T cells use small and dynamic microvilli to efficiently scan cells for abnormalities.

Recognition induces synapse formation; a large polarised interface that drives effector functions e.g. cytotoxic granule release. The importance of the actin cytoskeleton in microvilli and synapse formation is well established.

However, it remains unclear how actin remodeling is spatiotemporally coordinated to drive these structures and whether they are impacted by metabolic state.

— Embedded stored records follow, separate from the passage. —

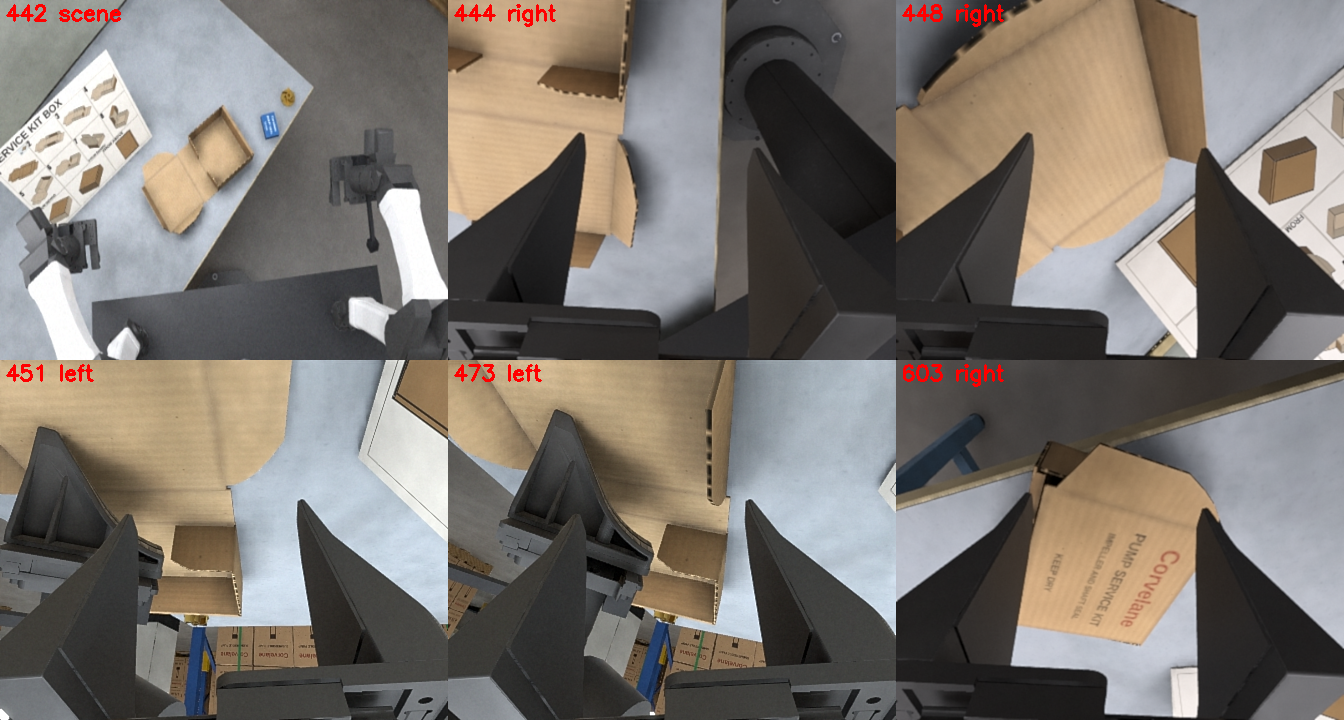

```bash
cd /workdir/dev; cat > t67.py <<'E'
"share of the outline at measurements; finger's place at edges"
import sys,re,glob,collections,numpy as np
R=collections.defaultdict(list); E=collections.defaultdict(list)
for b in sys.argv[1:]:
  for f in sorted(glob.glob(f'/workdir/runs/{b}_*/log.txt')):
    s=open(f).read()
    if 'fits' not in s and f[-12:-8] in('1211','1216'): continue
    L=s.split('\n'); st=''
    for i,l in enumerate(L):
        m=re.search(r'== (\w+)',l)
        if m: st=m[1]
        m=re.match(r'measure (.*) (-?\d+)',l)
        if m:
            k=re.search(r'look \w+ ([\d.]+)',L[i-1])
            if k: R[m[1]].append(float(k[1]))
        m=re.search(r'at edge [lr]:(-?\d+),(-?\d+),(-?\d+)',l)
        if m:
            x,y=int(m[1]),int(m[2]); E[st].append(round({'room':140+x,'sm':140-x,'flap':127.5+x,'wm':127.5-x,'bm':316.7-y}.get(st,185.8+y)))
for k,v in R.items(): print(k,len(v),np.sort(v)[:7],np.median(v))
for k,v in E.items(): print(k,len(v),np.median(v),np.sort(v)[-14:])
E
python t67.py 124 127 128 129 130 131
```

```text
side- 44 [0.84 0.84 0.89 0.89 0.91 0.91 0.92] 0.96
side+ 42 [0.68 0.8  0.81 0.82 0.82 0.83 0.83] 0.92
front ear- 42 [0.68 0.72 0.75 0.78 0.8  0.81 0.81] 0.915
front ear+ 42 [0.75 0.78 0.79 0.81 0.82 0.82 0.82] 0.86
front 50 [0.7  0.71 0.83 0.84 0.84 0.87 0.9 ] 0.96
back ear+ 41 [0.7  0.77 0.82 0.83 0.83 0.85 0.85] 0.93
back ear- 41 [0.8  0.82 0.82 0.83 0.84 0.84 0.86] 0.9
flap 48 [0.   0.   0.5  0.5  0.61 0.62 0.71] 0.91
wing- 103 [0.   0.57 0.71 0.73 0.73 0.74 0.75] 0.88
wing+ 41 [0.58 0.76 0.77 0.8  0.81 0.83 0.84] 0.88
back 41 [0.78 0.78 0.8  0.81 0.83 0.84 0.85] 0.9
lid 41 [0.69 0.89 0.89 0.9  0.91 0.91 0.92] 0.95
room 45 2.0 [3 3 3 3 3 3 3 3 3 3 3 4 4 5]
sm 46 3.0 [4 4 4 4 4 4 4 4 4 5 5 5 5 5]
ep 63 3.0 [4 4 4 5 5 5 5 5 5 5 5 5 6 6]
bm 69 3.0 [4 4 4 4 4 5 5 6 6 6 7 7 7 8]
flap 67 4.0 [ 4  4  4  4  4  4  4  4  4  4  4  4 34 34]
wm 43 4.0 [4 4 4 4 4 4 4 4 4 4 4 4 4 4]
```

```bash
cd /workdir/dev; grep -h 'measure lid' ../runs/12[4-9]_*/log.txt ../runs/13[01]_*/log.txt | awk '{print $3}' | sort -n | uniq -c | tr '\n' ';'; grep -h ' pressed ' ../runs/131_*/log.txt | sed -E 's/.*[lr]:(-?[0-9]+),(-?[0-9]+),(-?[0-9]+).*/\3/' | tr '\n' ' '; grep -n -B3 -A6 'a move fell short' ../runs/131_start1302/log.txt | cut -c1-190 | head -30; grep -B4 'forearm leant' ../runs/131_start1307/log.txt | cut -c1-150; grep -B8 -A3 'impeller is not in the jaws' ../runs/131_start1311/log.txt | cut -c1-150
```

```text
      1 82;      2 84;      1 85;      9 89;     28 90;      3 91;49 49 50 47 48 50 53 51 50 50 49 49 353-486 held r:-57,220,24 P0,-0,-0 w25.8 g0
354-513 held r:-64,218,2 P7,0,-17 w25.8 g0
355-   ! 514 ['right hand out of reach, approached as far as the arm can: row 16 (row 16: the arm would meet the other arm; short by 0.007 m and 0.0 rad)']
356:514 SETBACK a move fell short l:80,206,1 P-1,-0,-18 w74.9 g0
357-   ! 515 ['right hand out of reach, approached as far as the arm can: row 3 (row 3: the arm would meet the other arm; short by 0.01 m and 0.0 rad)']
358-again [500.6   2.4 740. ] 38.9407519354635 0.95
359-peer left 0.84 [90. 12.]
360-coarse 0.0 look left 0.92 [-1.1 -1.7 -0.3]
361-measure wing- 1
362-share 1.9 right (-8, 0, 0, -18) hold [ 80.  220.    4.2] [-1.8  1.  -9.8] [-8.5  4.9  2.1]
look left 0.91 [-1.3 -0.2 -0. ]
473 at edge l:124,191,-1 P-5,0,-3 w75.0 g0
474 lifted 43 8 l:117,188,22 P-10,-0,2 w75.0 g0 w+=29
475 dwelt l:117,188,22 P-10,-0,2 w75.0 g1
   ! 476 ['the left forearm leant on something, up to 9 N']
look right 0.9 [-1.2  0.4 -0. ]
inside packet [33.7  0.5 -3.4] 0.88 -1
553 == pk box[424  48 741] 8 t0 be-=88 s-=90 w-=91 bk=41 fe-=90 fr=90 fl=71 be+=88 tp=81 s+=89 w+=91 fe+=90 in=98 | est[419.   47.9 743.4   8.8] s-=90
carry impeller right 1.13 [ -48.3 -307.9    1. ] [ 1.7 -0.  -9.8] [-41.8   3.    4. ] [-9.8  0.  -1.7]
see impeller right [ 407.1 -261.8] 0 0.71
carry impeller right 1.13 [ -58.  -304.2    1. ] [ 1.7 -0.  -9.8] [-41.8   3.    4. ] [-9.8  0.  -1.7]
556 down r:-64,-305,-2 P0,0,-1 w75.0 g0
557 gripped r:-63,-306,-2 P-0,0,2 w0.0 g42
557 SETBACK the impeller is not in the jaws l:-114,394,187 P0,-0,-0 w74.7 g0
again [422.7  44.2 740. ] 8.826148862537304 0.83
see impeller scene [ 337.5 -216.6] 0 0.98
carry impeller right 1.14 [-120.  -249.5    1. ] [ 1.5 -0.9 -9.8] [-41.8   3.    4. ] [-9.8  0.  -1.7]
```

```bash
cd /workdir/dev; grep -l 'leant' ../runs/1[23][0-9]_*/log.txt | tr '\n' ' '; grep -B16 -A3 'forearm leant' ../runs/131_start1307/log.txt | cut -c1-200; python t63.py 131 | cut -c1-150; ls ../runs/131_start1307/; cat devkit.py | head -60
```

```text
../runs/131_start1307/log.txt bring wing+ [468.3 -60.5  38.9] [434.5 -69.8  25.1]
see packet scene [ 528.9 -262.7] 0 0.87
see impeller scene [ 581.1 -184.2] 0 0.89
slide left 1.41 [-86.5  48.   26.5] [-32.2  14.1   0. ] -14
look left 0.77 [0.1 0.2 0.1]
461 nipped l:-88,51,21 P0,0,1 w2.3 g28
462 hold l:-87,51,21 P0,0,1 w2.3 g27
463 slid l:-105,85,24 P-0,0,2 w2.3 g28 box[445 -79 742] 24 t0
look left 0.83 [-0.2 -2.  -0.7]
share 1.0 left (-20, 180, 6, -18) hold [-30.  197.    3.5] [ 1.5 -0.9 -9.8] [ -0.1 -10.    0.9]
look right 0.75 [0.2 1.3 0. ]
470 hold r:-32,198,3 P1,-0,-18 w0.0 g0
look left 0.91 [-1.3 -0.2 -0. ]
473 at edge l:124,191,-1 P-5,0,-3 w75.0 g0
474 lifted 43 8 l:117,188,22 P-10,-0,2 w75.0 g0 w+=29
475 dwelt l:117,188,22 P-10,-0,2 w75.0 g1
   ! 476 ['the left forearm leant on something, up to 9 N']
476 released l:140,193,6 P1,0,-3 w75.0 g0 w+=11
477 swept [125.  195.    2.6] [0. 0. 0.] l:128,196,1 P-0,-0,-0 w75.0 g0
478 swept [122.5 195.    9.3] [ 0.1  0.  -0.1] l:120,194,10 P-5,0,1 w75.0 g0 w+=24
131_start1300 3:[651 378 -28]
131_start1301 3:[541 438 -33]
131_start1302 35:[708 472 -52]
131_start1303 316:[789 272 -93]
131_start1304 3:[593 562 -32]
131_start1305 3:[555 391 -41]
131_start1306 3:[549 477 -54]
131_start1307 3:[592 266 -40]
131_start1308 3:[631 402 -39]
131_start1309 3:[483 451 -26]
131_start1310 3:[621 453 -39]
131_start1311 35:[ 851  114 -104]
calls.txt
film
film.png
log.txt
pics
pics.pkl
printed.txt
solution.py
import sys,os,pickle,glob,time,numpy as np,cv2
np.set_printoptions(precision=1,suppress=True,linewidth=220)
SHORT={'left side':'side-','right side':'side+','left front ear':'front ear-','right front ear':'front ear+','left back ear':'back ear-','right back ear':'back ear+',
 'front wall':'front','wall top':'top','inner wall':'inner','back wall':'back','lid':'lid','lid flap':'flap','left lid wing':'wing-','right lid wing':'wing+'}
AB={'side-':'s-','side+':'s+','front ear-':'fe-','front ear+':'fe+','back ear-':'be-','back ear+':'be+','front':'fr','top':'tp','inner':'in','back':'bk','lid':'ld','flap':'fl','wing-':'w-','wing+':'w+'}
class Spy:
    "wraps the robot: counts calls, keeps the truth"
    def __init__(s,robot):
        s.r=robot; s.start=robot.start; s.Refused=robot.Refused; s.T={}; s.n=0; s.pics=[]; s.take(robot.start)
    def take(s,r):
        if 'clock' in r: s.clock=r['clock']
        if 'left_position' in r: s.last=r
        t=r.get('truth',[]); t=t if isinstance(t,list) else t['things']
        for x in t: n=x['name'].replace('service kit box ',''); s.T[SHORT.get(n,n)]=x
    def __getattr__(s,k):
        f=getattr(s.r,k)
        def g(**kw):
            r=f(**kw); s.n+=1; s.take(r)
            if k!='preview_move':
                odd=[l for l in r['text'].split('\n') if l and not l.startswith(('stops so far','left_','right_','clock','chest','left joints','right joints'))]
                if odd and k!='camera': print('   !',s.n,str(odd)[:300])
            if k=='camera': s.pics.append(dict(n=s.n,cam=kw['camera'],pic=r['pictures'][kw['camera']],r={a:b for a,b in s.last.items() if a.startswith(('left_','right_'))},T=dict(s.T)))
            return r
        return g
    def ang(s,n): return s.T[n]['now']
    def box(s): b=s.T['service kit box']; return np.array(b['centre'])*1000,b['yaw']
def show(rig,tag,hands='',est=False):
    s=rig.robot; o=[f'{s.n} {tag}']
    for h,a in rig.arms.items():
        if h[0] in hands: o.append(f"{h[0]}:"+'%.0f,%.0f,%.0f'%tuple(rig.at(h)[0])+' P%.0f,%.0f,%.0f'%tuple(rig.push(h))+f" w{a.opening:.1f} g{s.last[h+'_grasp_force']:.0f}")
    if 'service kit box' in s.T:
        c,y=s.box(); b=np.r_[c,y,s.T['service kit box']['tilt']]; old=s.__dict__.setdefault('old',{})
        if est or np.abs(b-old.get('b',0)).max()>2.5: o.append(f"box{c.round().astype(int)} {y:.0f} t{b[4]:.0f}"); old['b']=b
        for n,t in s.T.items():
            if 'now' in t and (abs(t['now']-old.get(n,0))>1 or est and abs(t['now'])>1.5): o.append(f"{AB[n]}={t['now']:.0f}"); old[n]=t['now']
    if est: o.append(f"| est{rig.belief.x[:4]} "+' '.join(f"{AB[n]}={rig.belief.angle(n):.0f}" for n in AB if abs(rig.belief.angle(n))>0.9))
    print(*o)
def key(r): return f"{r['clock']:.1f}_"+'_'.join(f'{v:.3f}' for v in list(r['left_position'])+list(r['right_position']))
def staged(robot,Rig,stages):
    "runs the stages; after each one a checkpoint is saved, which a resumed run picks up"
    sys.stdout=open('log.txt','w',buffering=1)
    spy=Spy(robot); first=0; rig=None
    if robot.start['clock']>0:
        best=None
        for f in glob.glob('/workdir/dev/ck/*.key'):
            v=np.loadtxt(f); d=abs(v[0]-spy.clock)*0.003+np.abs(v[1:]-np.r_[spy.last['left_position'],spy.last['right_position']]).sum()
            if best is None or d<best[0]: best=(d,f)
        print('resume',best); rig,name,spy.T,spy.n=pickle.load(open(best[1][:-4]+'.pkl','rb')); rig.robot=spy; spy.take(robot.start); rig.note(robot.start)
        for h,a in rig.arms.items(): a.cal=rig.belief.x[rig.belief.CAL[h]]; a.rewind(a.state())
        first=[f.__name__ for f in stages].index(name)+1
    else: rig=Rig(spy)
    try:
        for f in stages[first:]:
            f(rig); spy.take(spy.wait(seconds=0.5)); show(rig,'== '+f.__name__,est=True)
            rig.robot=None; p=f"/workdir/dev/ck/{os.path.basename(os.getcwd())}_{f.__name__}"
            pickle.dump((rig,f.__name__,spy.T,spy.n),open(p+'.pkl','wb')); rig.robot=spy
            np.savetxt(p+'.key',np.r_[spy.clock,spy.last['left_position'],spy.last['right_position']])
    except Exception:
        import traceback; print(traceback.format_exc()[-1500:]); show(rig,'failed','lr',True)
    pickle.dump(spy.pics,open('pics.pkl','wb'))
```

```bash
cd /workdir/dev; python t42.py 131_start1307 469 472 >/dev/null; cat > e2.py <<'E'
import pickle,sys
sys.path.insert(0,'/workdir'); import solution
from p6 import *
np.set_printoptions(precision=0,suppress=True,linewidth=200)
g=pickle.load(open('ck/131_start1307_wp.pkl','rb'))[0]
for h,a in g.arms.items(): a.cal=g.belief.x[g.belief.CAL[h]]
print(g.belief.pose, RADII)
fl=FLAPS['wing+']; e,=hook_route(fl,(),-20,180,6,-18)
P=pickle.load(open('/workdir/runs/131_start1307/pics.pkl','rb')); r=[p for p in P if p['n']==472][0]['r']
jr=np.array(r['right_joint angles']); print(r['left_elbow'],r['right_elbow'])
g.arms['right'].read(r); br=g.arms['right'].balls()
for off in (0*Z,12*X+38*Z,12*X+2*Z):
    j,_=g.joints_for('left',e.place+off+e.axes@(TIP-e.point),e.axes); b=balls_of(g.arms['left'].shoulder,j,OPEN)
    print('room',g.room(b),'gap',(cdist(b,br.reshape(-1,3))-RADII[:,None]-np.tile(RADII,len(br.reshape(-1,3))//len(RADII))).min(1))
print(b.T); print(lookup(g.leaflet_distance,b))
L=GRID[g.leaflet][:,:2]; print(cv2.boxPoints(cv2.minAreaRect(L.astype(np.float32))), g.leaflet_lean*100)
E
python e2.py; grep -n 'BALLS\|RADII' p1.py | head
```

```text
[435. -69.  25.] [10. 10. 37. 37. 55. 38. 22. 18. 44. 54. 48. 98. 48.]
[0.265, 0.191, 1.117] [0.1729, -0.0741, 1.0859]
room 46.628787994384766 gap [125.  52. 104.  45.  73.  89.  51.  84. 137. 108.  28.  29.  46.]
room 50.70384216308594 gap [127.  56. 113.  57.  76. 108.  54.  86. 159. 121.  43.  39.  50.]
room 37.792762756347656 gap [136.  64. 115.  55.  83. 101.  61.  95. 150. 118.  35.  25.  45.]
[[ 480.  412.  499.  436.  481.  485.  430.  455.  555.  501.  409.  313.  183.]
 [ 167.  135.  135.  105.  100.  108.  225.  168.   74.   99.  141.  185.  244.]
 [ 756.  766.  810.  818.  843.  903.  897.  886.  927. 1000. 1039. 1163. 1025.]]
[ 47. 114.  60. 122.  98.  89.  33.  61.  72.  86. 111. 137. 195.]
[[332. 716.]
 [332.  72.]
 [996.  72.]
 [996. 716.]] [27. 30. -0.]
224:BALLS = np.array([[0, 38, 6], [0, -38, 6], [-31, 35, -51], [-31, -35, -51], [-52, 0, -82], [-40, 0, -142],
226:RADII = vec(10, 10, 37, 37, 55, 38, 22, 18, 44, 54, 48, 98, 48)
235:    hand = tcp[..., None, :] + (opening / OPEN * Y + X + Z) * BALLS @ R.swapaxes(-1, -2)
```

This proposal aims to (1) identify the drivers of microvilli formation and dynamics, (2) explain how the cytoskeleton is coordinated from microvillar scanning to synapse formation, and (3) explore the link between cytoskeletal remodeling and metabolism. Aims 1 and 2 will focus on Rho GTPases; the ‘master regulators’ of the actin cytoskeleton.

I will use biosensors, optogenetic manipulators, light-sheet microscopy, and computer vision analyses to quantify and manipulate GTPase signaling networks in relation to microvilli and synapse formation in 4D.

Aim 3 will use biosensors, pharmacological manipulation, and metabolic readouts to examine the impact of metabolic state on microvillar scanning and synapse formation. All aims will use tuneable reconstituted systems to capture and manipulate these key behaviours.

Complete understanding of cytoskeletal remodeling may uncover novel ways to control T-cell function for therapeutic benefit.